Cmon, this is from yesterday...

Chris started that other thread. I guess he is after a specific comparison between welded and machined.

FWIW, I remember Carroll Smith saying something like "Sure, the CNC'd aluminium is a lot easier to do, just throw it in the machine..., and it does look nice..., but the fabricated uprights, although they take more man-hours, are lighter, stiffer, stronger...". (Apologies to CS if I have misquoted him, but that was the gist of what he said as I remember. Maybe I remember it so well because it was exactly what I was thinking at the time...).

Also worth noting - all bolts used on aeroplanes must have rolled threads. No machined threads allowed, because the machining action tears up the crystal structure of the surface metal, making it prone to fatigue cracking. Rolling compacts the surface crystal structure making it stronger, like shot-peening. Cold-rolled sheet steel is made with a similar rolling process to rolled bolts, so has similar advantages over a machined surface. Of course you can machine, then polish, then shot-peen (a laborous and skilled process)...

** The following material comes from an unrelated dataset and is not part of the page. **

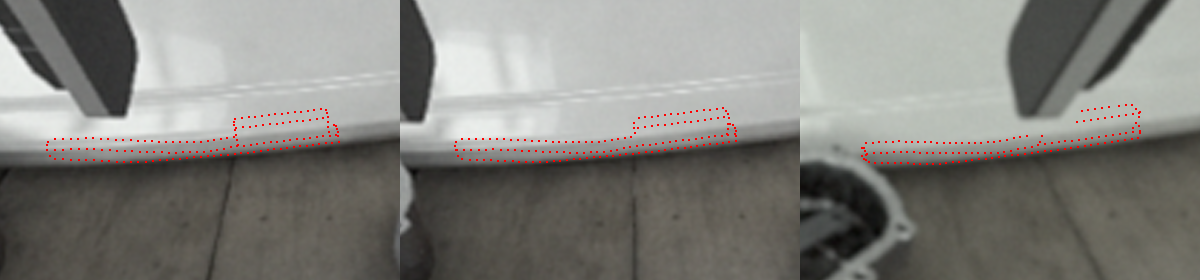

Finally, it is hard to machine a hollow section. Most machined uprights are open sections, like an "H". Open sections are much weaker (more fexible) torsionally, and in one direction of bending, than closed sections like an "0". An upright doesn't necessarily see large torsional loads, or bending loads in all planes. But with a closed (boxed) section you are pretty safe from all "unforseen" loads - ie. the box is as strong as possible in all directions.

Z

Has anybody made uprights by bonding machined aluminum sections together to make a closed surface with a hollow section for weight loss?
WWU? All this talk of welding sounds expensive and tedious. The enclosure industry also makes an enourmous amount of extrusions that are very light, stiff, and relatively inexpensive. It may be something worth exploring. Although it wasn't a load bearing application, we bonded our sheet metal plenum to the runners with hysol, and it was one of the best things we could have done.....no welding to warp or blow through, no begging and pleading for services. I wish that we could have bonded the entire intake.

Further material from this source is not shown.